Jason Resnick is a consultant who also educates other consultants on systemization and building sustainability via his program, Feast at Rezzz.com. His mission is to help other freelancers and agencies create recurring revenue using automation. Jason has developed his skills working in both the independent and corporate worlds, and has learned the ins and outs of what customers want and why they buy. More recently, Jason has leveraged personalization for his clients and himself which is essential for creating trust and building longer-term relationships with clients. He sat down with Brennan to discuss what tricks he’s learned about building sustainability into his funnel.
Jason Resnick has automated his business to be fully sustainable, bringing in recurring revenue for more than 8 years. His business grew out of his programming knowledge and experience working at large-scale corporate organizations, but Jason has learned that some commonalities exist among clients no matter what the scale of the business they hire. His study of how consumers think, why they buy, and how companies fulfill or exceed their expectations has enabled Jason to become an expert marketer and to teach his automation strategies to other freelancers and agencies. He shared some of his expertise with us.
Developing the Skills
Jason started learning web development in the mid-late ‘90s when he was in college. He says at the time web development skills were looked at by employers like having a backyard pool: unnecessary but nice to have. He honed his craft while working at design agencies and Fortune 100 companies. Meanwhile, he leveraged his web design skills as a side hustle. Between side jobs and his full-time work, Jason expanded his development knowledge, while he started to learn how to grow and run a business. In the DotCom boom and bust, Jason learned the importance of deliverables the hard way. He was laid off, but knowing he had the development skills and numerous freelancing gigs under his belt, Jason struck out on his own. Within a year, things failed to go as planned and Jason wound up back as an employee at an agency. This time, recognizing where he had fallen short, Jason paid extra attention in his new position to the business management side of things.

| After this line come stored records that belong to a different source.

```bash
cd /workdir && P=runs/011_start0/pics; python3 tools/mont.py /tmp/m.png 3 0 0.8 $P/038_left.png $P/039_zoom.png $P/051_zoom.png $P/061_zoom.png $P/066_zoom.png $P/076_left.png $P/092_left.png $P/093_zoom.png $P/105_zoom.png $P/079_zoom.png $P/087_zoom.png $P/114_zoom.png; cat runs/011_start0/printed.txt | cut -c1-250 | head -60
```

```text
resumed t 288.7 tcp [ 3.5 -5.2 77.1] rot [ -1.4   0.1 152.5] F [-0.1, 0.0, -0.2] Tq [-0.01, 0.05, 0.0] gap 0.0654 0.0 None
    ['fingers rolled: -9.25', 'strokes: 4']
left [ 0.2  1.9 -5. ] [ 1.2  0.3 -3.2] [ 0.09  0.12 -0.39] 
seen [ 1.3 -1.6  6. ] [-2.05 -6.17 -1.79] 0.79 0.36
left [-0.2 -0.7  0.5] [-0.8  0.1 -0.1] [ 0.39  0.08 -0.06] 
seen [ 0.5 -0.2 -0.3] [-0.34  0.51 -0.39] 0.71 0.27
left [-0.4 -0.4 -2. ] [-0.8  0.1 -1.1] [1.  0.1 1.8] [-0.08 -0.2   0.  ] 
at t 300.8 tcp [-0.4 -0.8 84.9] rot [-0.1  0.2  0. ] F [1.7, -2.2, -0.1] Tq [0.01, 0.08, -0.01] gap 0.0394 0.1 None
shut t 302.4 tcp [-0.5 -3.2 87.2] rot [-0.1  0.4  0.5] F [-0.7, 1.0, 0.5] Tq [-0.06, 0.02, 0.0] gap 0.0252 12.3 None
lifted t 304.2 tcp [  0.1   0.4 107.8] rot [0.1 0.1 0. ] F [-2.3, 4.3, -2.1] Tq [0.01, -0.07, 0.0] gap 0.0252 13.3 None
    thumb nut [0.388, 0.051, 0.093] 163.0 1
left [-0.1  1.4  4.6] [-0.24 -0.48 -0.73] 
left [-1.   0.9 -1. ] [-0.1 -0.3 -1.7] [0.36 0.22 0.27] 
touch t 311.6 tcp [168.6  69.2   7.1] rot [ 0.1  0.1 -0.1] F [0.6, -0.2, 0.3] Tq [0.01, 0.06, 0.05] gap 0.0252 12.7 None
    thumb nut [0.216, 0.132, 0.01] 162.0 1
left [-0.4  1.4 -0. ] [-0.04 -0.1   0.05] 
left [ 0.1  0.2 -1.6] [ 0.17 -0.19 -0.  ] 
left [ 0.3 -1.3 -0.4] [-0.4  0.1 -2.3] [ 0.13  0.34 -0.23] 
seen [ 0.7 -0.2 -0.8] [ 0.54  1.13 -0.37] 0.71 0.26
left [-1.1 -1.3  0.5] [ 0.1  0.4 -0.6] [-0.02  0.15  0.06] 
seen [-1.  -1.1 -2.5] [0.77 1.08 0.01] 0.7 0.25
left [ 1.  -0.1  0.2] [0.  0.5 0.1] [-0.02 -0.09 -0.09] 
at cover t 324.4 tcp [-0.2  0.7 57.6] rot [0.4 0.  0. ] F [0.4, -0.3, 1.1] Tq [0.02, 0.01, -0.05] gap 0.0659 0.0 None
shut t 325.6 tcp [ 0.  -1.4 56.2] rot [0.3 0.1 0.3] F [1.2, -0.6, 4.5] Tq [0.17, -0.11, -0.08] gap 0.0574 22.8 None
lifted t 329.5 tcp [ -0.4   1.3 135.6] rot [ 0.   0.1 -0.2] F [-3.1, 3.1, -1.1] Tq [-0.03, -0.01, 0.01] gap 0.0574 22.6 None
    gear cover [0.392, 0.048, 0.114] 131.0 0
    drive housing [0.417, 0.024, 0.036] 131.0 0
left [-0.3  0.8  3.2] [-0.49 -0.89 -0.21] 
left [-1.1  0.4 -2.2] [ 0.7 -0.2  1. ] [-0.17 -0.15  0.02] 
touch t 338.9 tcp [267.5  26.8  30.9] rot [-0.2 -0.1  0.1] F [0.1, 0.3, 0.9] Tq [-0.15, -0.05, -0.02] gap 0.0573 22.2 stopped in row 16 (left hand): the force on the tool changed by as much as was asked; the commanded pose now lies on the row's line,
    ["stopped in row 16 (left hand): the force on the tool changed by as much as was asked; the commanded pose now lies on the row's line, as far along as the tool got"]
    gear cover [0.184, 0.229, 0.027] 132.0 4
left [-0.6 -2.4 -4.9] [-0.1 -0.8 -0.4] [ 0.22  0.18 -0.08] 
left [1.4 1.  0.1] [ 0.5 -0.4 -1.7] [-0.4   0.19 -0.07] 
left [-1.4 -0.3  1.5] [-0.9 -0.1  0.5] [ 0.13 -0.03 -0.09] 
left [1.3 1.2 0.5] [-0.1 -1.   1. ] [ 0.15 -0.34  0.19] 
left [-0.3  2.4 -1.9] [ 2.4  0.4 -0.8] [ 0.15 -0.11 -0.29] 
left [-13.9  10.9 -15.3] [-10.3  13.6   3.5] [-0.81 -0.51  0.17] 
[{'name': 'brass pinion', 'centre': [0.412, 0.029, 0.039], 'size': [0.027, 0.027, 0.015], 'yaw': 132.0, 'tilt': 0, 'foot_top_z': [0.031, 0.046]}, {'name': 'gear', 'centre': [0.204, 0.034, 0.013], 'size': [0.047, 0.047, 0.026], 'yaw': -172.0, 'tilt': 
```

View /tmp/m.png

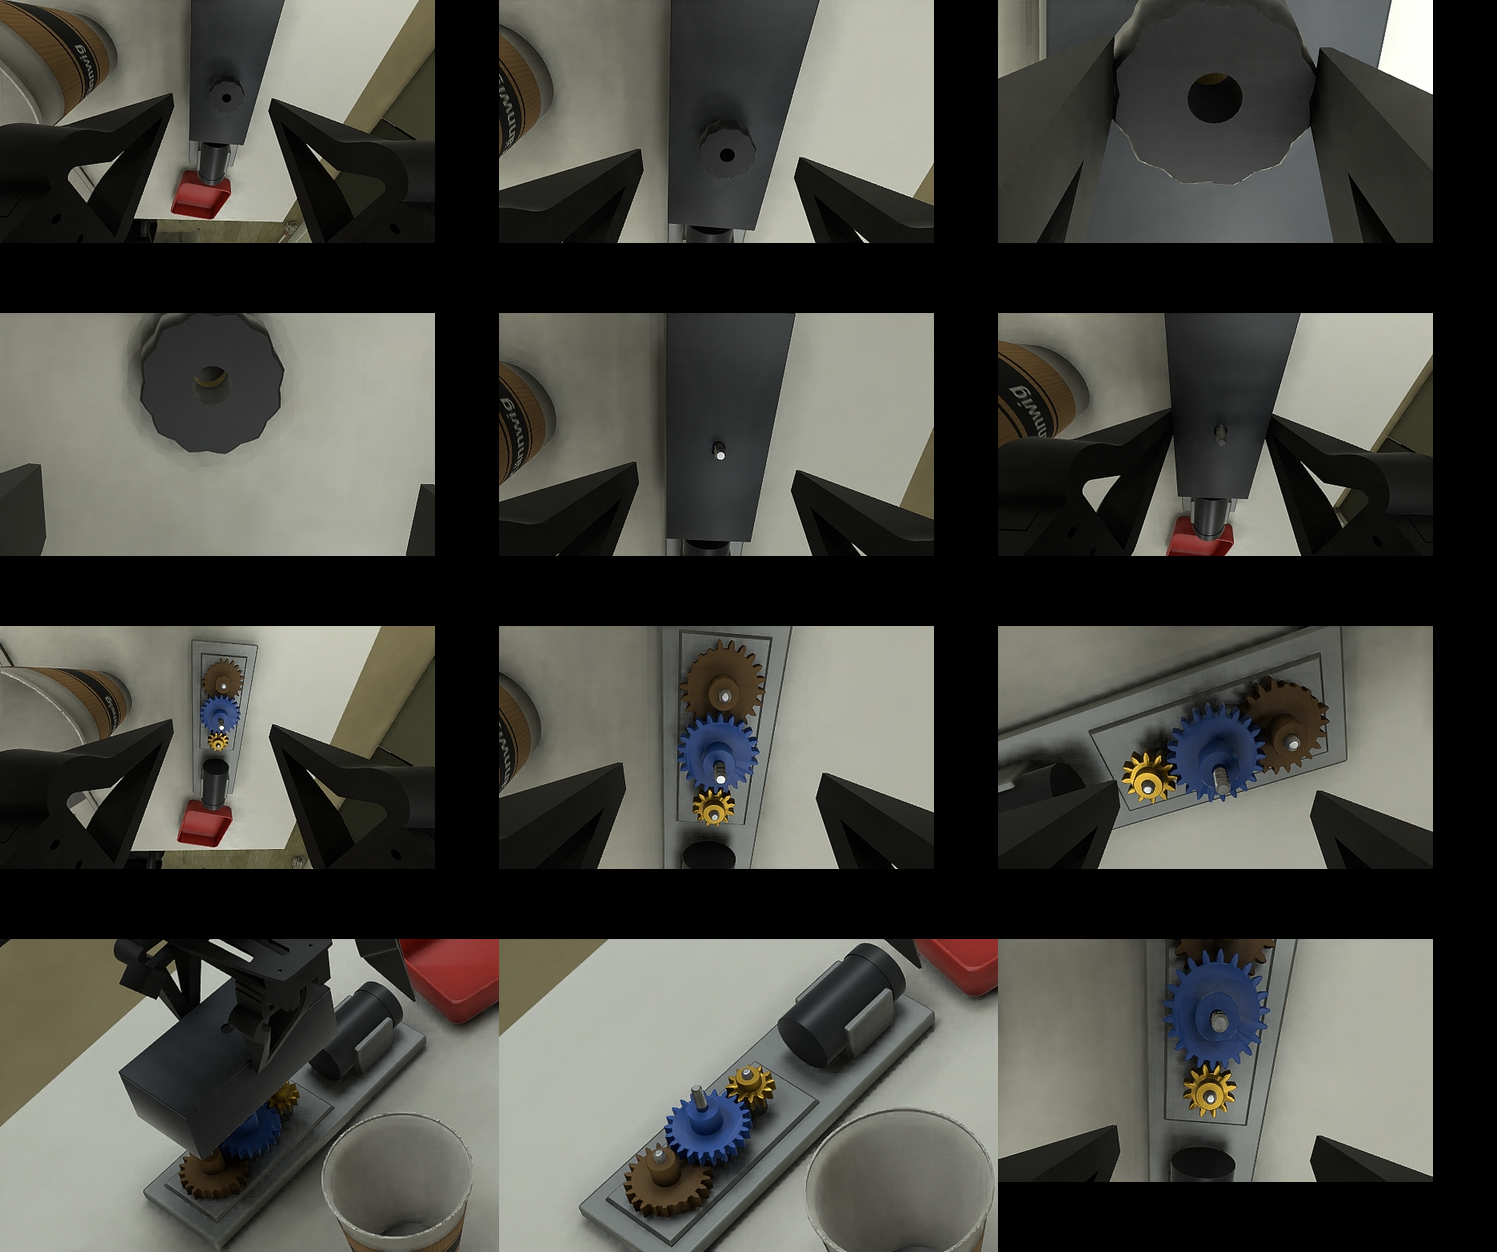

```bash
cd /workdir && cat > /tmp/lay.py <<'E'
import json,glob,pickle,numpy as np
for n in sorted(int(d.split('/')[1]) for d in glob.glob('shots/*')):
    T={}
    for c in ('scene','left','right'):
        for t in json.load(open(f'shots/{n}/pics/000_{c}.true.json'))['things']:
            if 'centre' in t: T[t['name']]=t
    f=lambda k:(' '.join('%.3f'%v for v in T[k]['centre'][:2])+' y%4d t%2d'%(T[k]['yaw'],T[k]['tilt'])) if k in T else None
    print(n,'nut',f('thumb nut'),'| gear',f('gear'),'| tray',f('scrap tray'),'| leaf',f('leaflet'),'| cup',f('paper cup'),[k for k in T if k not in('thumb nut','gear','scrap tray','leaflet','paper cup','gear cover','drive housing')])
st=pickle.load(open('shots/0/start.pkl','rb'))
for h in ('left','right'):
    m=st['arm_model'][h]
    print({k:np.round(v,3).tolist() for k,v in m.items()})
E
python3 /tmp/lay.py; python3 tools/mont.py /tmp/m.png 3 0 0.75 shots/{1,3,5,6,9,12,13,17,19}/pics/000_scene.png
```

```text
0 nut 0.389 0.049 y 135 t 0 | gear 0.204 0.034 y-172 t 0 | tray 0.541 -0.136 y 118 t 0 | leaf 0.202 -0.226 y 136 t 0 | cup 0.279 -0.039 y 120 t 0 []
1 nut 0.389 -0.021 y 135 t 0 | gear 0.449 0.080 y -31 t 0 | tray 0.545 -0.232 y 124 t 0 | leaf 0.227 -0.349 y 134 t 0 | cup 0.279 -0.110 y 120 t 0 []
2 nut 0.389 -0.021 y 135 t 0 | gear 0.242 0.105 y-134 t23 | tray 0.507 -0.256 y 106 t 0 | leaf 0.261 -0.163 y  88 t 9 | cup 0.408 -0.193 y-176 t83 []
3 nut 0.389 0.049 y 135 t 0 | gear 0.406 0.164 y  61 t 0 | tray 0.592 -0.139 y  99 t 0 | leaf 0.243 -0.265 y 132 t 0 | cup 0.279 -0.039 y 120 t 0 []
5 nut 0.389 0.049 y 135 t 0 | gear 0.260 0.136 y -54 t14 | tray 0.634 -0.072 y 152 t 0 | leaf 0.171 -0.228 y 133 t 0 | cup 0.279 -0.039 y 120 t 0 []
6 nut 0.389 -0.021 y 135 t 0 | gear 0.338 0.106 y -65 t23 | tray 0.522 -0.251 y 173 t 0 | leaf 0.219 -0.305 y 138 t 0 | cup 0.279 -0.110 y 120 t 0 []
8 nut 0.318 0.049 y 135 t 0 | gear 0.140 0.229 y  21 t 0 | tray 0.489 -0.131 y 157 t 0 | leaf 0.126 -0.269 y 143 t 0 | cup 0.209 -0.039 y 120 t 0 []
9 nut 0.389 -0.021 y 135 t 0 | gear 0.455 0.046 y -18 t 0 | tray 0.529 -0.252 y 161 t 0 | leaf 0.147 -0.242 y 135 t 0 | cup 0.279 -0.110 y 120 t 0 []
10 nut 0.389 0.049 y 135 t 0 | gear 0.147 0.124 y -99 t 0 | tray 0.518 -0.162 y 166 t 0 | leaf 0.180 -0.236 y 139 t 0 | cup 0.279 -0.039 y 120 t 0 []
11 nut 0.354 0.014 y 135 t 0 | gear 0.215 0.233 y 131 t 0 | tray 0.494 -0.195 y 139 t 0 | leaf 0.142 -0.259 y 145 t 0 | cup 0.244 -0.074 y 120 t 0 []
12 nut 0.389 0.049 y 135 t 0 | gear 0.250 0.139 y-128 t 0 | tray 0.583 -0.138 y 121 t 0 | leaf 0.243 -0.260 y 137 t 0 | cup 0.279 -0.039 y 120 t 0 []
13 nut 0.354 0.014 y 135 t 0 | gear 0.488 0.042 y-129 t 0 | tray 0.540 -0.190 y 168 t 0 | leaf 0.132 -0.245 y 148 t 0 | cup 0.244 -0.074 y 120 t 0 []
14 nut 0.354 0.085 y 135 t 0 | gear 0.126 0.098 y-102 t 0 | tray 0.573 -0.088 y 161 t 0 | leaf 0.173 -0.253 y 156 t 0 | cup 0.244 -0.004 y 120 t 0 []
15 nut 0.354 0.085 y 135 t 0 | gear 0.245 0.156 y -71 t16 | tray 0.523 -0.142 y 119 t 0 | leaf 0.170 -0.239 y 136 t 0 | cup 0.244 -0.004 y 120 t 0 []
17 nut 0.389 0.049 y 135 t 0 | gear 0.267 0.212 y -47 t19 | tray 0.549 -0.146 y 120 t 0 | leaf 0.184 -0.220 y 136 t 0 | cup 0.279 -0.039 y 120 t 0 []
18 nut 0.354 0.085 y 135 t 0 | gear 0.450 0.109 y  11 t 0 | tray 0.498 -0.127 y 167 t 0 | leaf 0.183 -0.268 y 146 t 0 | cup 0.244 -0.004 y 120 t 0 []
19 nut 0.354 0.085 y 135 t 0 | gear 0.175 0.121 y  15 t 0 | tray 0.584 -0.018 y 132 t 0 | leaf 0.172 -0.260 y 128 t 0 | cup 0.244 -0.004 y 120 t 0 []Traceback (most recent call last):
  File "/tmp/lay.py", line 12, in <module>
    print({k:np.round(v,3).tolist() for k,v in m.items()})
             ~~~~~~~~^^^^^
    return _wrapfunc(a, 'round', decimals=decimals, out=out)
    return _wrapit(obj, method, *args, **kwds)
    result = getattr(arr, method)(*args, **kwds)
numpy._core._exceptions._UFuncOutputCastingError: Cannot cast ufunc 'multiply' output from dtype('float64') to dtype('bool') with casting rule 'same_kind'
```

Eventually, when the time was right, Jason eagerly pursued freelancing full time again. A key factor in Jason’s interest in freelancing was that he wanted to be in charge of his own time. That’s why for Jason, automation was an essential part of his path to independence. As a one-man operation, he needed time-saving systems in place and he knew his clients would too. So Jason started out building websites with WooCommerce integrations. Today his offerings have expanded and now include him setting up entire automated marketing campaigns for businesses of all types that make online transactions.
Convincing Clients You’re Worth It
Brennan recalls being intimidated when he first started conducting paid consultations with clients. He says it became easier as he saw the positive results but asked Jason if he experienced any self doubt in his sales meetings while expanding his skills. Jason says the hardest part of these meetings for him was simply convincing clients that the automation would be beneficial. Clients didn’t believe the time investment upfront would produce any valuable changes in the long run. To address this common fear, Jason came up with a solution that provides a visible argument that it will. He builds custom KPI dashboards for customers that feature spreadsheets and graphs and show his clients’ transaction sequences. This is where paying attention to the client’s perspective comes in handy. Understanding the buyer’s journey and its nuances is the key to knowing how to measure a campaign’s success and to improving it. Diving deep into the customer’s experience not only allows Jason to better predict and evaluate the value his service will have on the agency he’s working with, but he’s also better able to sell long-term services by speaking to their interests and needs. One drawback that Jason acknowledges is that having a shorter-term project (as is frequently the case for independent consultants) does make it harder to gauge results, but this makes it all the more important to empathize with the customer whenever possible.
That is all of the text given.